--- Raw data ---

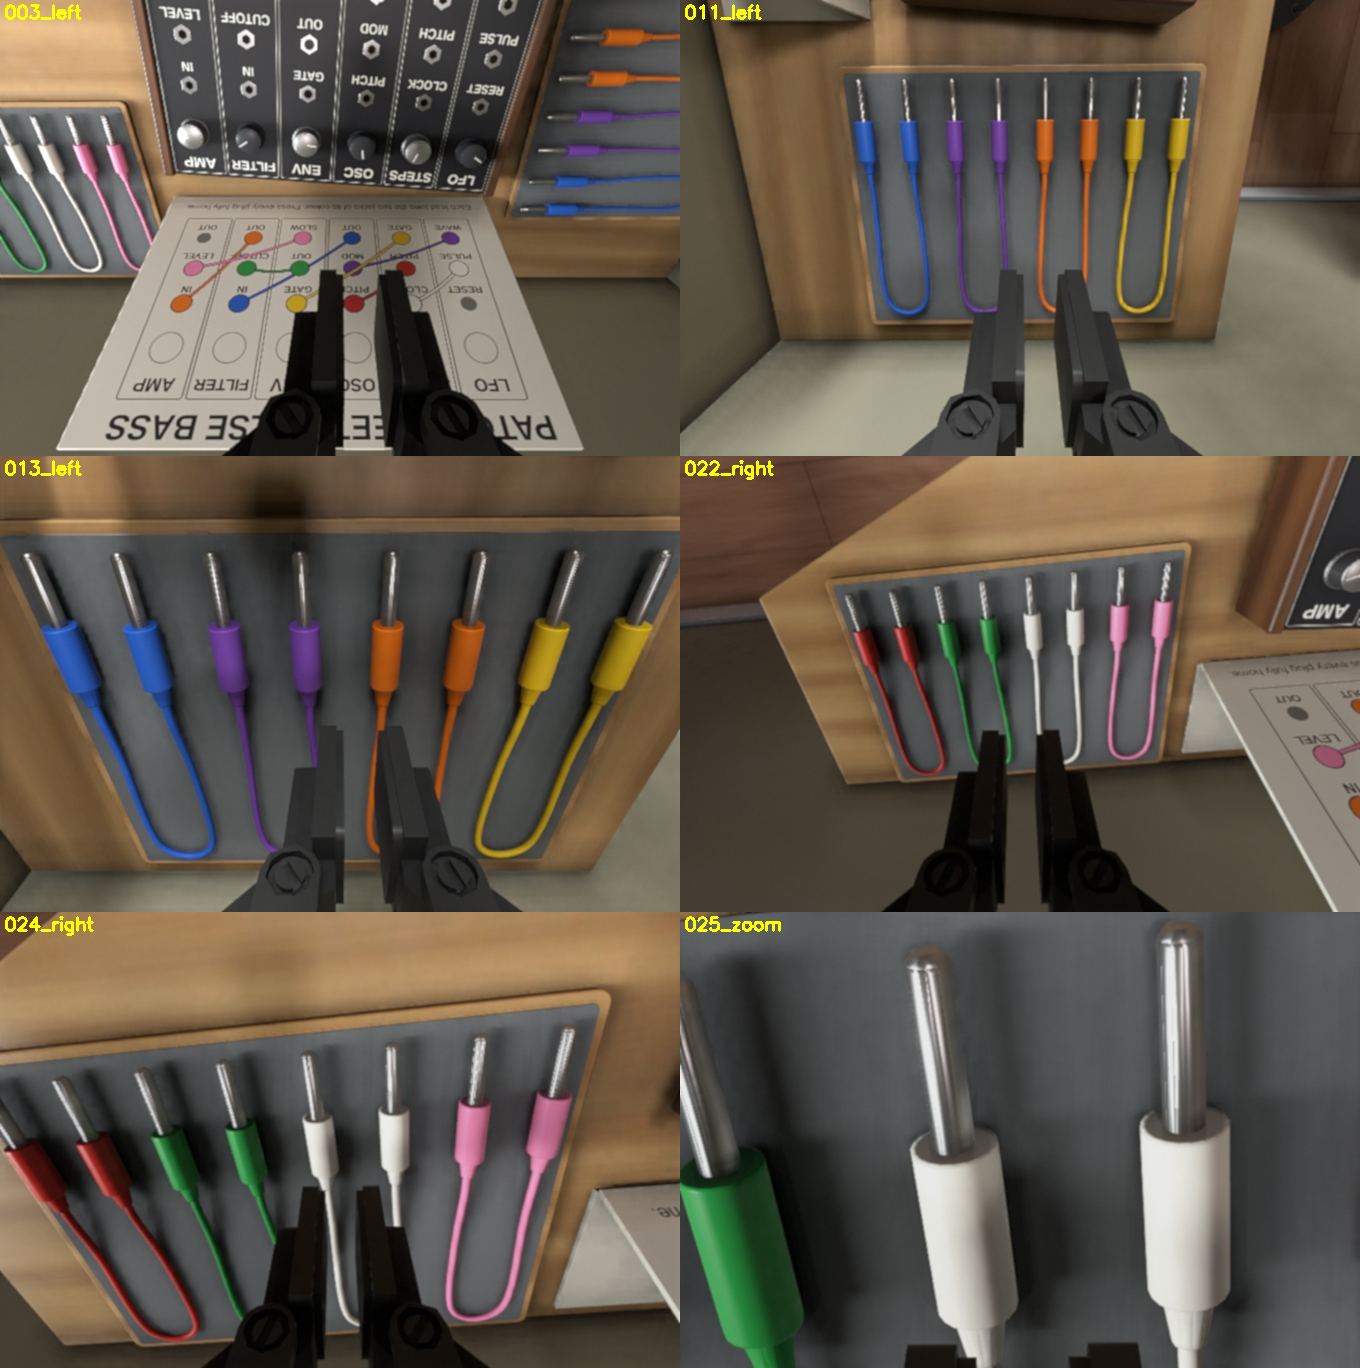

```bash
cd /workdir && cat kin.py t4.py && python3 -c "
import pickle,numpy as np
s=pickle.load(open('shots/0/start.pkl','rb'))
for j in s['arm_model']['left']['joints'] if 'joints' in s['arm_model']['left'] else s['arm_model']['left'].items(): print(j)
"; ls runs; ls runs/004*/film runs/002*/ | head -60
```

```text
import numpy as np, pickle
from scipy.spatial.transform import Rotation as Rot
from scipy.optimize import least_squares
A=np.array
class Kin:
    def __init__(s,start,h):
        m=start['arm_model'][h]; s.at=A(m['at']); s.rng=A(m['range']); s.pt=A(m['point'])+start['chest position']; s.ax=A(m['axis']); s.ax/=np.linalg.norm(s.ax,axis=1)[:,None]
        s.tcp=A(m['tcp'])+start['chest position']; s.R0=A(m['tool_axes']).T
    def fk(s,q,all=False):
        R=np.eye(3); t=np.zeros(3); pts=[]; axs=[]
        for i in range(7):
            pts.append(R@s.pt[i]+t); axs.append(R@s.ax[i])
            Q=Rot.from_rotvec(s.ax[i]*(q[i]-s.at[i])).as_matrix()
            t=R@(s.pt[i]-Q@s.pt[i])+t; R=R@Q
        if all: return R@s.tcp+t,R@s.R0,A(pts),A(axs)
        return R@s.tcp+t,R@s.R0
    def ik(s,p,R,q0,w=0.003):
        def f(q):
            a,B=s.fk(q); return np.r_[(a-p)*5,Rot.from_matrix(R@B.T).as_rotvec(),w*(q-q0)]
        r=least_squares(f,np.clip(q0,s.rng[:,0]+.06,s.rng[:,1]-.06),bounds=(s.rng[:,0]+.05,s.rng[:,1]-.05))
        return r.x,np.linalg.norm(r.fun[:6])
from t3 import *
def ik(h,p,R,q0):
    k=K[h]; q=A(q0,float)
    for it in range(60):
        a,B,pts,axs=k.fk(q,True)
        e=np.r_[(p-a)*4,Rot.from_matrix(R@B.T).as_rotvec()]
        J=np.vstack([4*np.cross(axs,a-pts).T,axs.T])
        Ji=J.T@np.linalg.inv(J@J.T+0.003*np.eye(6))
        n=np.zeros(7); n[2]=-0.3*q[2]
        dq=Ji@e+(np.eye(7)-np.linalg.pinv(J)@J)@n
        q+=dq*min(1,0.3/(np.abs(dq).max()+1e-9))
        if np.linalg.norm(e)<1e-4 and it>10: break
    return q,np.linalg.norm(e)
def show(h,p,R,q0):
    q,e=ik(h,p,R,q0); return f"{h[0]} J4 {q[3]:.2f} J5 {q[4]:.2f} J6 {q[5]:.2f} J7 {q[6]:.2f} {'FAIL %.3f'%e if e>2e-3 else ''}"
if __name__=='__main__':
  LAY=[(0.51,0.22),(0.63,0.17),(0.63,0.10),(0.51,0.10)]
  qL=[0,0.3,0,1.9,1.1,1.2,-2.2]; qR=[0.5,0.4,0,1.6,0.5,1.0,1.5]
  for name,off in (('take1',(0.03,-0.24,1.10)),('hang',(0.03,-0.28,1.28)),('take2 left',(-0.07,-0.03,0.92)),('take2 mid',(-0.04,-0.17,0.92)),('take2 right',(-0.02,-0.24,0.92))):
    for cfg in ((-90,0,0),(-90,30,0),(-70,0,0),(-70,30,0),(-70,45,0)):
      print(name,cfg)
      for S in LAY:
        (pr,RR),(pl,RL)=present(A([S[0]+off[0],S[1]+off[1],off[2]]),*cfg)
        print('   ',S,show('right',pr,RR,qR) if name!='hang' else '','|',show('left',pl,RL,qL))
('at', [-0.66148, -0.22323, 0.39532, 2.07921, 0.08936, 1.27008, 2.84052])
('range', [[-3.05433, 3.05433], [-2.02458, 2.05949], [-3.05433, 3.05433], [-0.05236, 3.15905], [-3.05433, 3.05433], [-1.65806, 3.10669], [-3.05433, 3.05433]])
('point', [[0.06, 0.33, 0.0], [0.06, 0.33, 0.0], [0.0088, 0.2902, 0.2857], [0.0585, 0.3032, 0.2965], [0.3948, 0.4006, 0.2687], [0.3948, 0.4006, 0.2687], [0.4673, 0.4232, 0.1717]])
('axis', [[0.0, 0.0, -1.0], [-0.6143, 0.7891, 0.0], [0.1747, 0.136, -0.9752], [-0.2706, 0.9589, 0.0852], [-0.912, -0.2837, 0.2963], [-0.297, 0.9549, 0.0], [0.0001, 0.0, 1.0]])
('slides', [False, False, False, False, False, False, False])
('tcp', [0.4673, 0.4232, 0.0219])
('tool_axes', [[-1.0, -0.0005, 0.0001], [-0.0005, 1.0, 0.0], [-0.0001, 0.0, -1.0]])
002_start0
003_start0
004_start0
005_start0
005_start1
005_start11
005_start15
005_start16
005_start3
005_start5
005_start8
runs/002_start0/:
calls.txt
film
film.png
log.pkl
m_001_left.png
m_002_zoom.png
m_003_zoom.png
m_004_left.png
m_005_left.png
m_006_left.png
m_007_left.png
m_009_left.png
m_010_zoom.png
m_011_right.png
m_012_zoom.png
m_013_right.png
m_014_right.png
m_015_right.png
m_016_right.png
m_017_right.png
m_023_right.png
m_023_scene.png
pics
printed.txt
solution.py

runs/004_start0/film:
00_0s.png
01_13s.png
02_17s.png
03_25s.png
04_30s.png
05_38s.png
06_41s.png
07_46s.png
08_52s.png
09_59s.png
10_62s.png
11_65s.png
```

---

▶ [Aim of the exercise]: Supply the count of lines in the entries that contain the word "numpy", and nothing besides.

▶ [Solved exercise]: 2